- Born: Muriel Young 19 June 1923 Bishop Middleham, County Durham, England
- Died: 24 March 2001 (aged 77) Stanhope, County Durham, England
- Occupations: Television announcer Presenter Producer
- Years active: 1955–86

= Muriel Young =

English TV announcer, presenter and producer (1923–2001)

Muriel Young (19 June 1923 – 24 March 2001) was an English television continuity announcer, presenter, producer and actress.

==Early life==
Young was born in 1923 in Bishop Middleham near Sedgefield, County Durham. As a child, she lived with her family in the gatehouse of Elmwood (now the Elmwood Community Centre), Hartburn, County Durham near Stockton-on-Tees. Her father, Wilfrid Young, was batman and later chauffeur to Col Kitching, who lived at Elmwood for many years after retiring from the army in 1939.

==Early career==
Young worked briefly as a librarian on leaving school and attended art college, before deciding to embark on a career as an actress. She joined a repertory theatre in Henley-on-Thames, where her uncle was directing. She subsequently performed at the Gateway Theatre, London, and the Theatre Royal in Chatham. Trying to get into the film industry, she did modelling for advertising agencies, including promoting products such as toothpaste, which paid her enough money until she became an actress. She also studied to be a dental nurse and used her artistic talents to paint glassware.
===Films===

Starting out as an actress, she starred with Rex Harrison and Kay Kendall in The Constant Husband (1955);The Story of Gilbert and Sullivan (1953), (acting in a segment featuring The Mikado); and I'm All Right Jack (1959) as an announcer, without the director knowing that it was in fact her real-life job.

==Television==
In 1955, as the first ITV company Associated-Rediffusion was gearing up to launch, she intended to attend an actors' audition at the company, but mistakenly went to an announcers' audition instead. Nevertheless, Young was instantly hired and announced for Associated-Rediffusion on 22 September 1955, the opening night of commercial television in the UK. Young worked as a presenter and interviewer for regional programmes on Granada Television and Southern Television, and as a disc jockey on Radio Luxembourg. She starred as Fortune Teller, Madam Rose, in 'Inside Job', (episode 33 of Dial 999 (TV series)).
Just before joining ITV, she had been on stage touring with Eamonn Andrews, in a game show called Double or Drop. Shortly after signing her ITV contract, he told her that he had sold the idea to the BBC. It was later used as part of the children's show Crackerjack!.

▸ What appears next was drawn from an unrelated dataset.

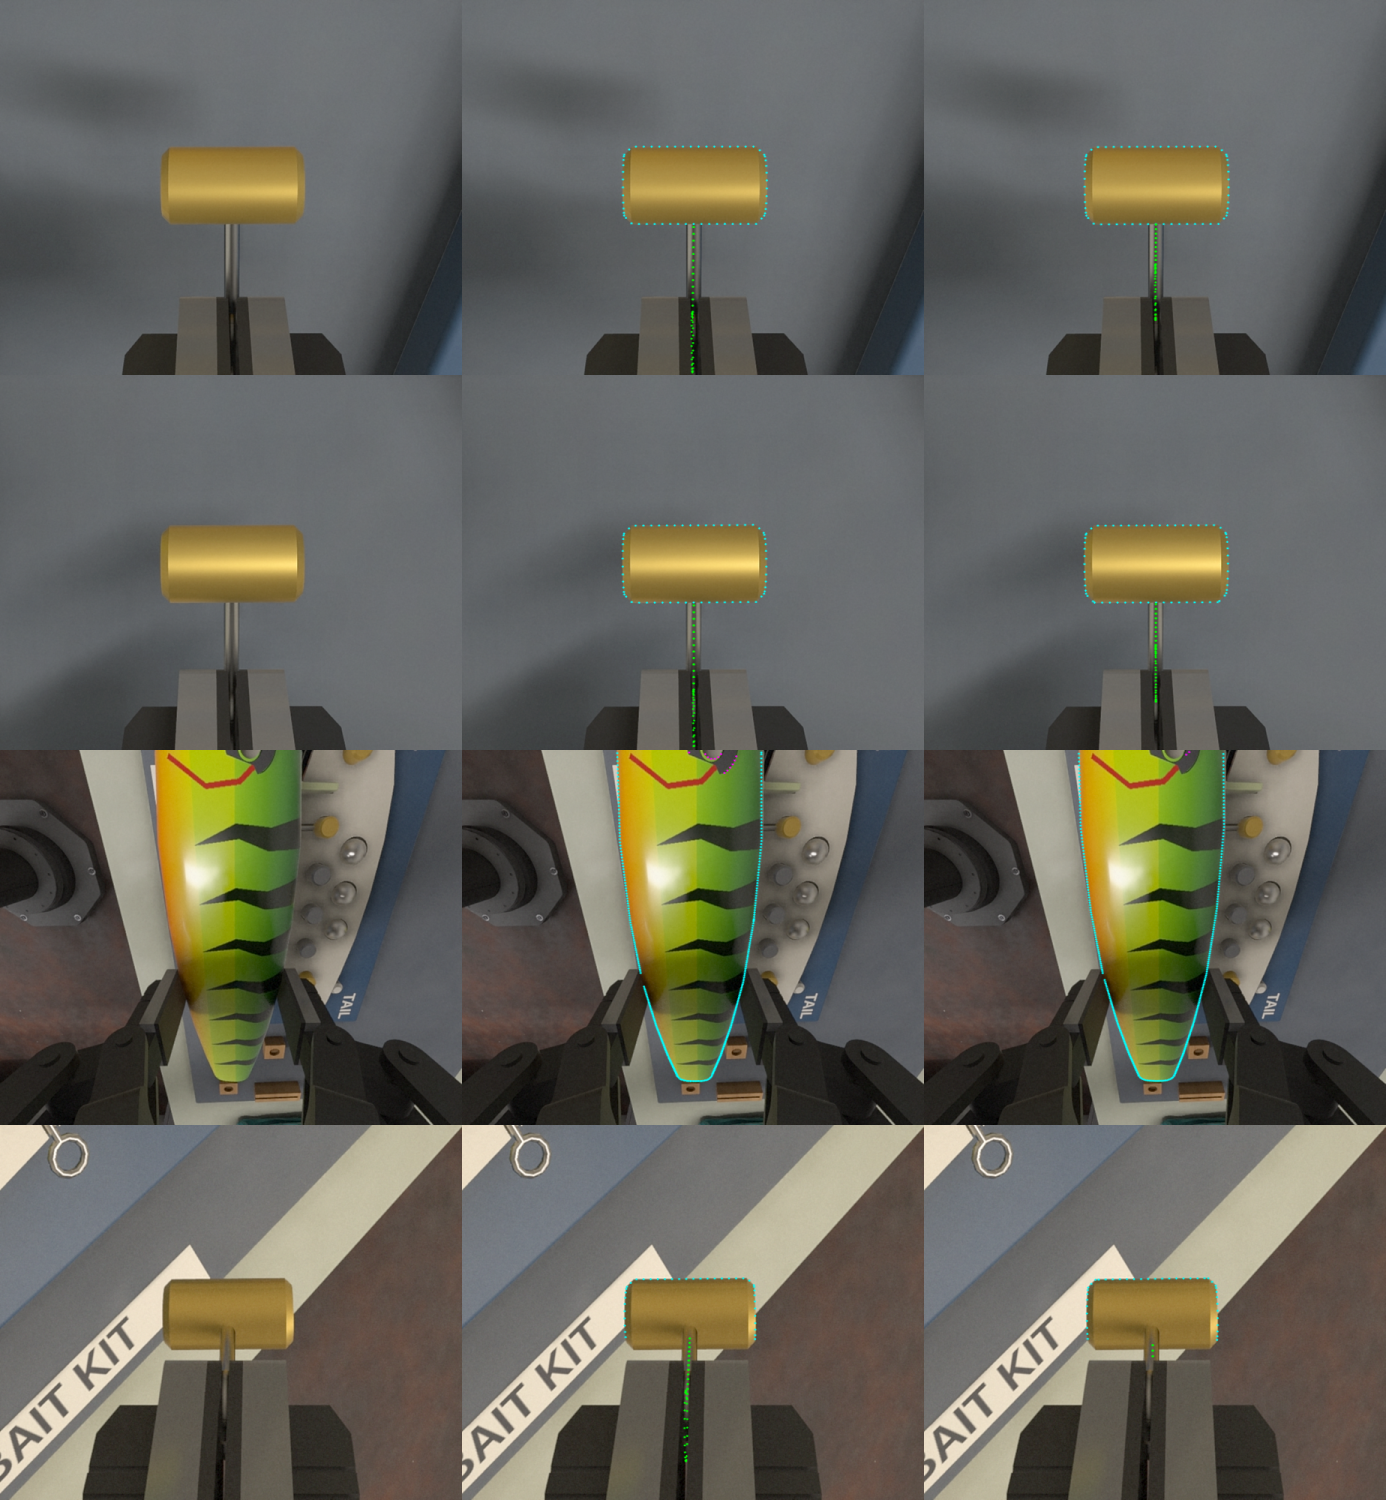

She was a presenter of children's programmes for Associated-Rediffusion and Rediffusion London between 1959 and 1968, working alongside Wally Whyton and Bert Weedon and featuring the puppet characters Pussy Cat Willum, Ollie Beak and Fred Barker. The format created lasted for many years under titles including Lucky Dip, Tuesday Rendezvous, Five O'Clock Club, Ollie and Fred's Five O'Clock Club and Five O'Clock Funfair. In the late 1960s and '70s, Young became a staff producer of pop programmes for Granada Television, with such shows as Lift Off with Ayshea, Get It Together, the Bay City Rollers series Shang-a-Lang, The Arrows Show and Marc, starring Marc Bolan..

In 1979, Muriel Young produced a children's television programme titled Learning Tree for Granada Television. The series generated a number of accompanying books based on its stories, as well as a songbook and a vinyl recording of the programme's songs. On the rear cover of the vinyl, Young included a dedication reading: “Since Ian Page has presented LEARNING TREE to Granada TV, the old boy has become
the dearly loved mentor of thousands of small children. Picking up
litter, protecting plants and animals, watching the changing seasons has become part of their lives and with these songs to remind
them, the children have learned lessons which will not only last their lifetime, but will help
keep our environment fresh and flourishing for their own little ones — well done LEARNING TREE! (and its marvellous Ian Page) - MURIEL YOUNG.”

She devised Clapperboard, presented by Chris Kelly, Granada's film magazine show for children. Young was also an occasional panellist on the ATV talent show New Faces. Changing direction again in the mid-1980s, Young made two series of Ladybirds, a Channel 4 programme from Mike Mansfield's independent company.

==Personal life==
In 1986, Young left her successful career in television and moved back to County Durham, where she lived in part of Stanhope Castle with her husband Cyril Coke, a television drama director, whom she had married in 1954. Coke was the son of the film actor Edward Rigby and the novelist Phyllis Austin. The couple met when he was casting director for The Story of Gilbert and Sullivan. Coke died in 1993.

Although most references gave her year of birth as 1928, she was actually born on 19 June 1923; her parents' marriage was registered in the first quarter of 1923.

She died in Stanhope, County Durham on 24 March 2001, aged 77.